“By the time a bar-tailed godwits dies, it would have flown to the moon and most of the way back,” says ornithologist and author Scott Weidensaul. A bar-tailed godwit flies 18,000 miles a year. By the time it dies, it will have flown closer to 500,000 miles. In this episode, Scott talks about the magnificent migrations of birds– the songs they sing while in flight and how they undergo binge-eating before they take off on their epic journeys. Comparing a migratory bird to an elite athlete insults the bird, he says. Arctic terns, for instance, sometimes travels a staggering 57,000 miles a year, he says. Scott celebrates the natural world—particularly birds and bird migration—in his research, his writing and his public speaking. Weidensaul spearheads a number of major research projects focusing on bird migration. His latest book is “The World on the Wing: the global Odyssey of migratory birds.”
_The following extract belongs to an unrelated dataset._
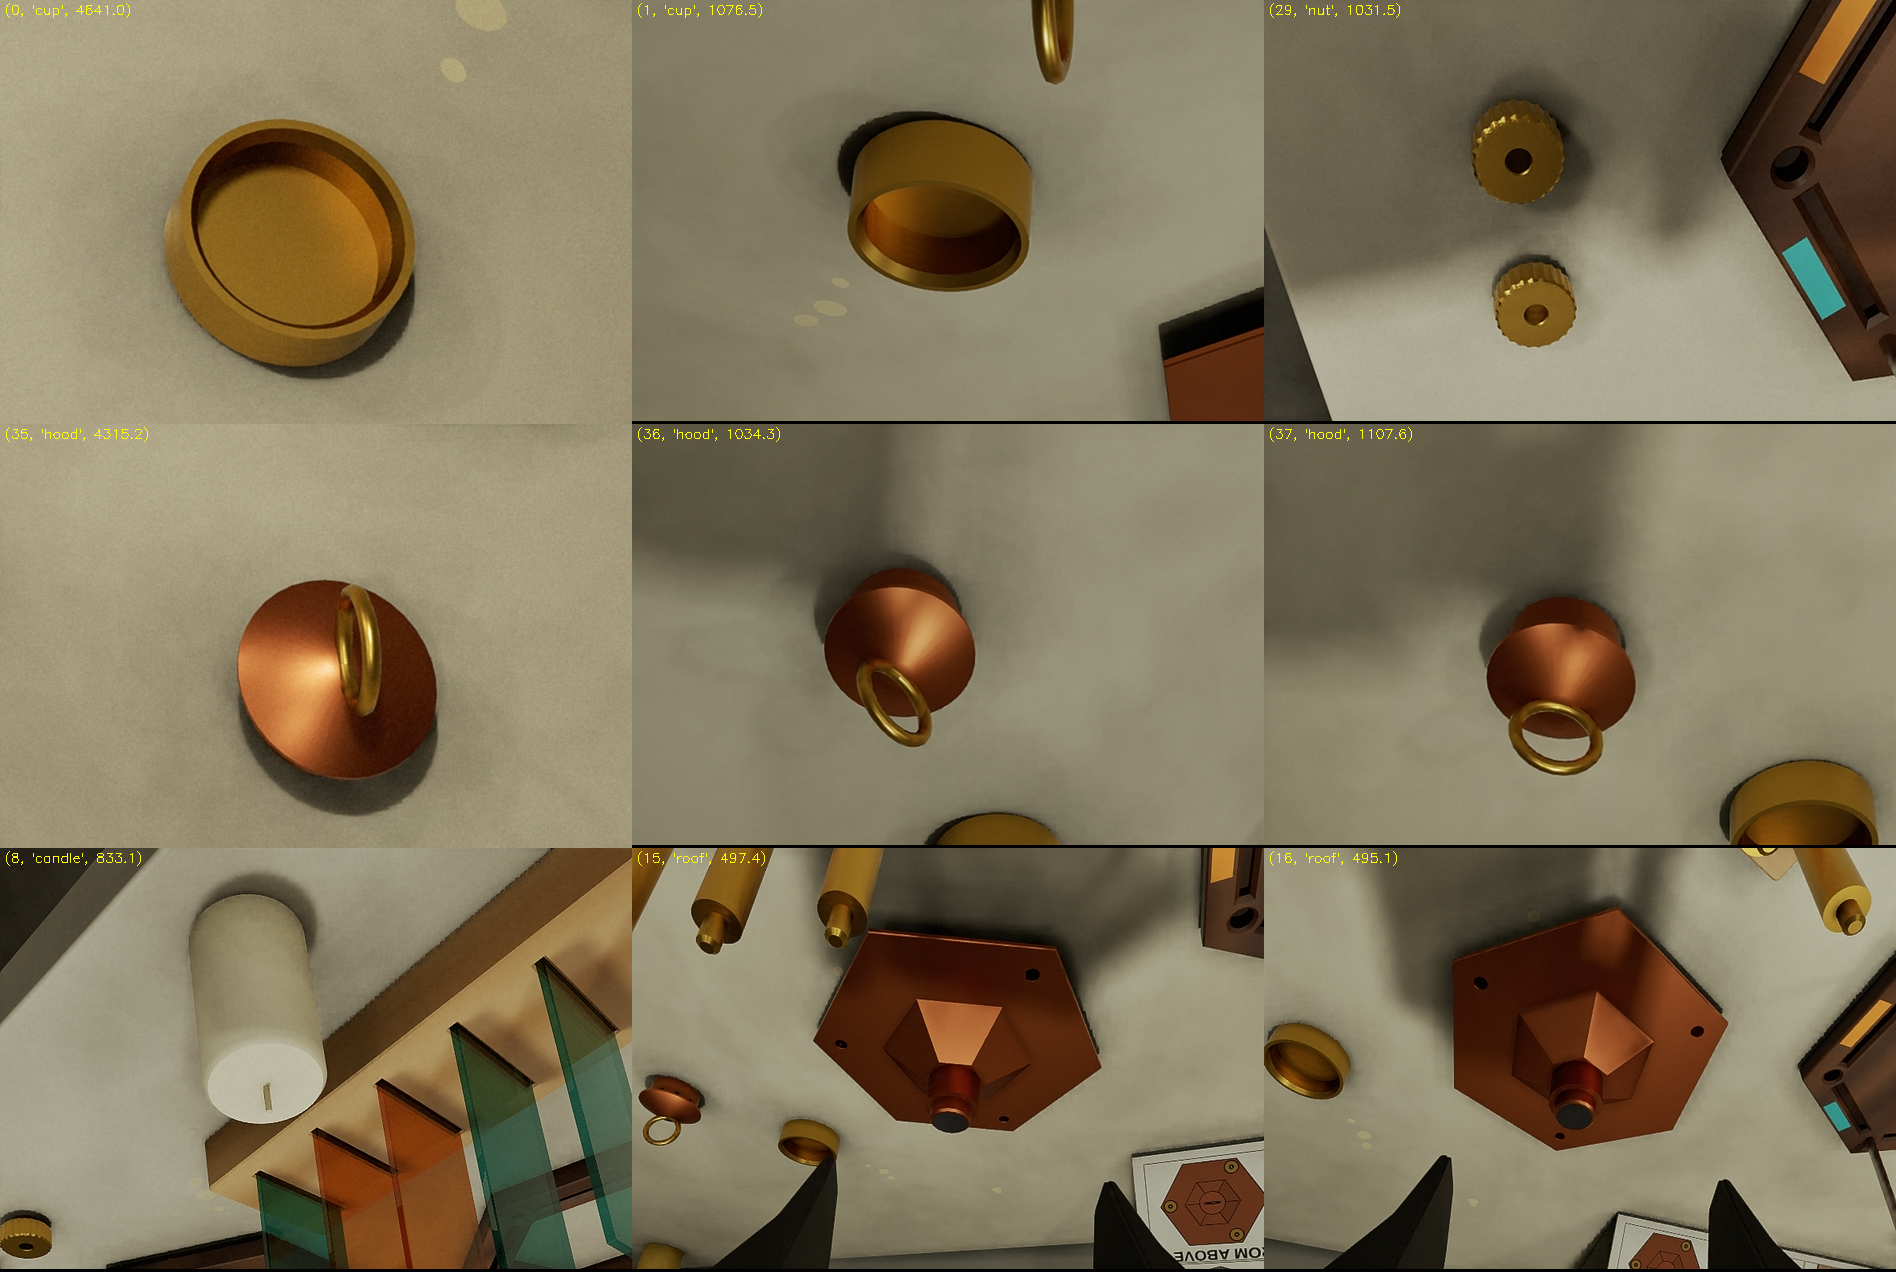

He has written more than 30 books on natural history, including Living on the Wind: Across the Hemisphere with Migratory Birds, a Pulitzer Prize finalist; The Ghost with Trembling Wings, about the search for species that may or may not be extinct; Mountains of the Heart: A Natural History of the Appalachians; Of a Feather: A Brief History of American Birding; The First Frontier: The Forgotten History of Struggle, Savagery and Endurance in Early America; andthe Peterson Reference Guide to Owls.
Listen to Weidensaul’s latest interview on NPR’s “Fresh Air.” (And here is a previous “Fresh Air” appearance with Terry Gross.) Weidensaul lectures widely on wildlife and environmental topics, and is an active field researcher, specializing in the study of migration in owls, hummingbirds and passerines. A native of the Appalachians of eastern Pennsylvania, he now lives in New Hampshire. Scott Weidensaul leads tours to such exotic destinations as Ecuador and the Galapagos Islands, Alaska, the Amazon and other exciting locales – check out the details here.
Summary of the episode
3:00 Migrating after dark. Look up at the night sky for “literally billions of birds aloft in the night sky.”
8:00 Yellow Sea’s mudflats. In China. How central it is in migration.
13:00 How shorebirds make epic migrations. About the bar-tailed godwit that spends 11 days in continuous powered flight, crossing the widest part of the Pacific Ocean– 11,000 kilometres in one great leap.
14:00 Hyperphagia. Binge feeding. What these birds do before migration? They fly to the moon and back.
16:00 How migration and breeding change the body organs of the birds.
17:00 Scott imitates the song of the arctic song of the redknot.
19:00 About arctic terns, about the size of a dove flies 47,000 miles a year. Oh wait, it is 57,000 miles a year.
22:00 Scott reads a section from his book.
26:00 The specific things birds change about themselves. They change speed, endurance, memory, blood chemistry, metabolism, and much more.
“Comparing a bird to a human athelete insults the bird.”
27:30 A little semipalmated sandpiper, weighing 50 gms. Take off from the Northeastern coast of North America and fly to the Northeastern coast of South America with no food, water or rest. That’s like running 126 marathons continuously.
30:00 European swifts and how they sleep. Uni-hemisphere sleeping. They sleep with one part of their brain for a few seconds a day. About owls.
32:00 Bar-headed geese and their one long nonstop flight. Climbing from 3200-feet an hour to 7200-feet an hour.
38:00 Conservation efforts to help bird migration.
42:00 About Amur Falcons in Nagaland
44:00 About Snowy owls and owls in general. Nest boxes in Israel.
50:00 Regional wintering areas. The connections between forests and the Swainson’s Thrush.
52:00 Migratory connectivity.
54:00 Final words. Birds fan out from Alaska to cover three-quarters of the earth’s surface.
Thank you for bringing the rara avis Scott W for this conversation! I’ve been a great fan of the earth-encompassing sweep of his books, and lyrical writing, as though one were beside him in his explorations. A thoroughly enjoyable and enlightening hour!